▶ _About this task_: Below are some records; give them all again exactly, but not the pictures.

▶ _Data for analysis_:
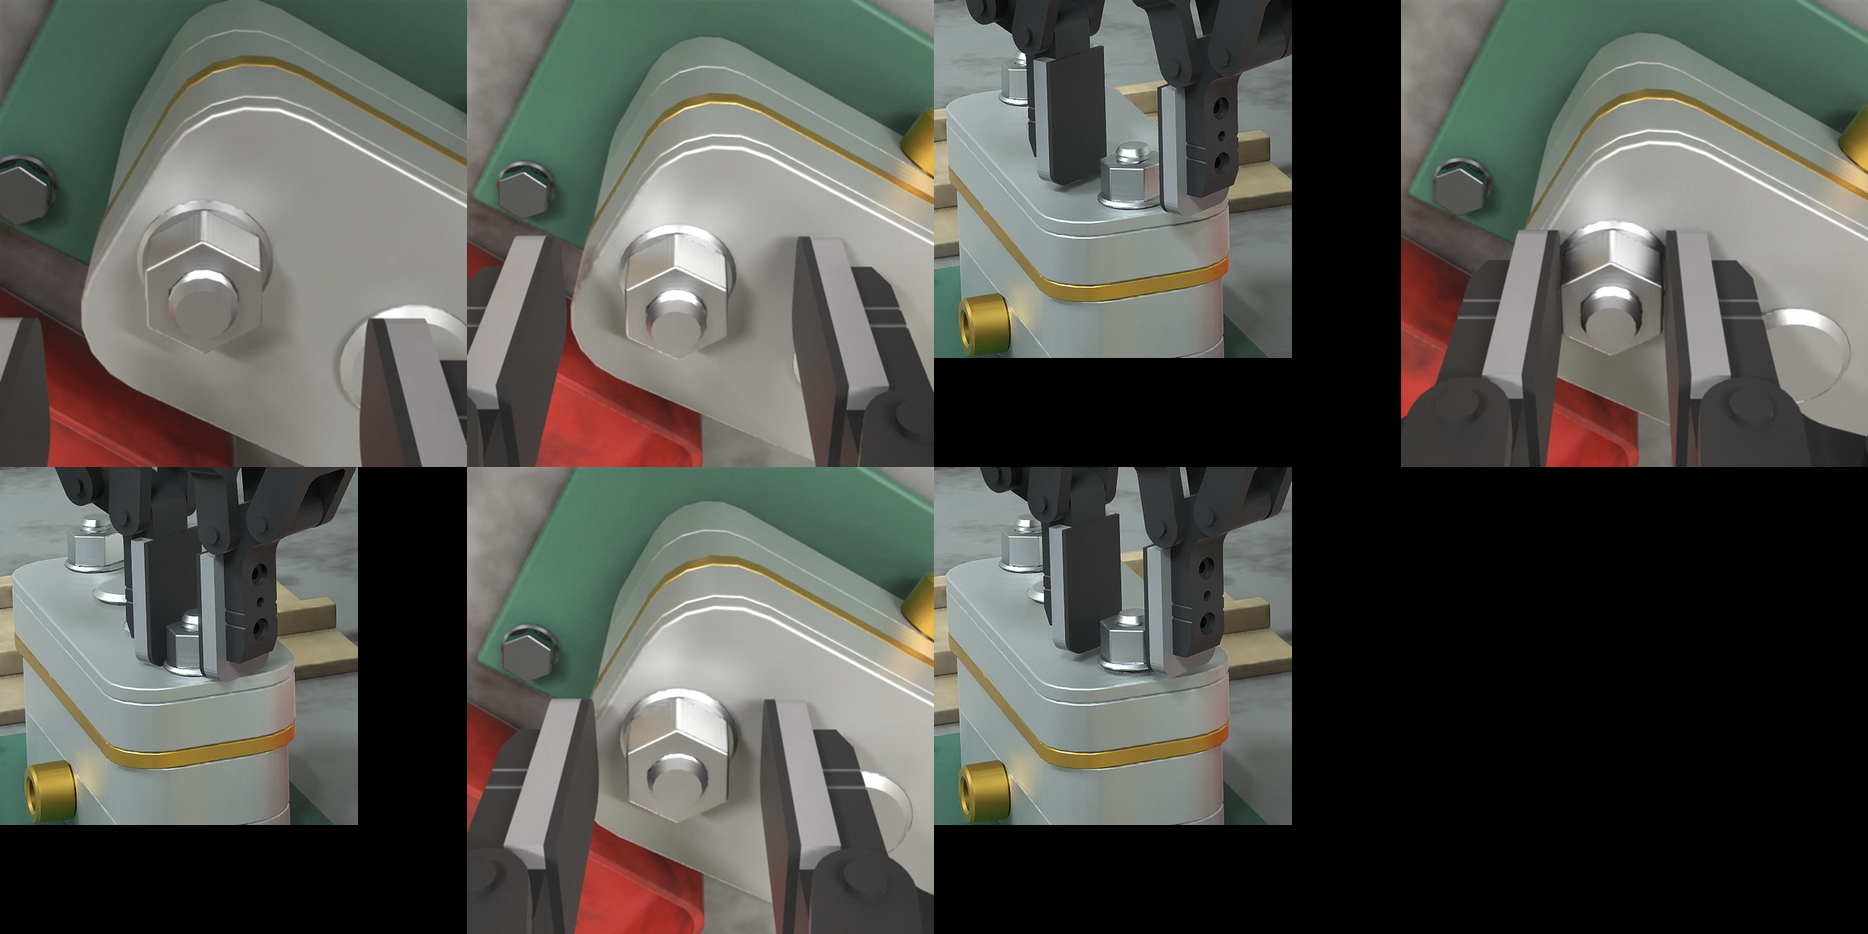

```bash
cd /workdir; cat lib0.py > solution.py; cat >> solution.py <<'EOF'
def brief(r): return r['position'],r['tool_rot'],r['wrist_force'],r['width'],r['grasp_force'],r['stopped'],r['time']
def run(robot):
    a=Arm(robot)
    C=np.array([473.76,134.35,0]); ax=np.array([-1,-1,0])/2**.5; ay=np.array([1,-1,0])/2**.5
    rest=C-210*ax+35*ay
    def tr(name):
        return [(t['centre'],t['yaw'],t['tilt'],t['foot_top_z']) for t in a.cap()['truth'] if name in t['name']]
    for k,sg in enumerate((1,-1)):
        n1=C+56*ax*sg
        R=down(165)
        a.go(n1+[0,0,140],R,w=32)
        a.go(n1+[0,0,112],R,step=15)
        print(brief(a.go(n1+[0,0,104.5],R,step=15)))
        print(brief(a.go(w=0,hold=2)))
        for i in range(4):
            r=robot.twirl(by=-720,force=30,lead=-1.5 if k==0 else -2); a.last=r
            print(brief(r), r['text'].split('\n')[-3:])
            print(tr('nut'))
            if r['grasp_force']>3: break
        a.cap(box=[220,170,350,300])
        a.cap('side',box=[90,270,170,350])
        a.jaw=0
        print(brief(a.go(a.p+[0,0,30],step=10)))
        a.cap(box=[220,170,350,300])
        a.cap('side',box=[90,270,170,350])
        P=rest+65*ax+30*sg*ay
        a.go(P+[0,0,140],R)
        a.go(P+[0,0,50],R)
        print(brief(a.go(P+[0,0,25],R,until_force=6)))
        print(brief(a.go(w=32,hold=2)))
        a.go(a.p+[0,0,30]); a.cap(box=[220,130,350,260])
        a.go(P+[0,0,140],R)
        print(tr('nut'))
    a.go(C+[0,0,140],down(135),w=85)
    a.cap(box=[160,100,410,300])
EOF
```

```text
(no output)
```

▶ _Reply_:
```bash
cd /workdir; cat lib0.py > solution.py; cat >> solution.py <<'EOF'
def brief(r): return r['position'],r['tool_rot'],r['wrist_force'],r['width'],r['grasp_force'],r['stopped'],r['time']
def run(robot):
    a=Arm(robot)
    C=np.array([473.76,134.35,0]); ax=np.array([-1,-1,0])/2**.5; ay=np.array([1,-1,0])/2**.5
    rest=C-210*ax+35*ay
    def tr(name):
        return [(t['centre'],t['yaw'],t['tilt'],t['foot_top_z']) for t in a.cap()['truth'] if name in t['name']]
    for k,sg in enumerate((1,-1)):
        n1=C+56*ax*sg
        R=down(165)
        a.go(n1+[0,0,140],R,w=32)
        a.go(n1+[0,0,112],R,step=15)
        print(brief(a.go(n1+[0,0,104.5],R,step=15)))
        print(brief(a.go(w=0,hold=2)))
        for i in range(4):
            r=robot.twirl(by=-720,force=30,lead=-1.5 if k==0 else -2); a.last=r
            print(brief(r), r['text'].split('\n')[-3:])
            print(tr('nut'))
            if r['grasp_force']>3: break
        a.cap(box=[220,170,350,300])
        a.cap('side',box=[90,270,170,350])
        a.jaw=0
        print(brief(a.go(a.p+[0,0,30],step=10)))
        a.cap(box=[220,170,350,300])
        a.cap('side',box=[90,270,170,350])
        P=rest+65*ax+30*sg*ay
        a.go(P+[0,0,140],R)
        a.go(P+[0,0,50],R)
        print(brief(a.go(P+[0,0,25],R,until_force=6)))
        print(brief(a.go(w=32,hold=2)))
        a.go(a.p+[0,0,30]); a.cap(box=[220,130,350,260])
        a.go(P+[0,0,140],R)
        print(tr('nut'))
    a.go(C+[0,0,140],down(135),w=85)
    a.cap(box=[160,100,410,300])
EOF
```

```text
(no output)
```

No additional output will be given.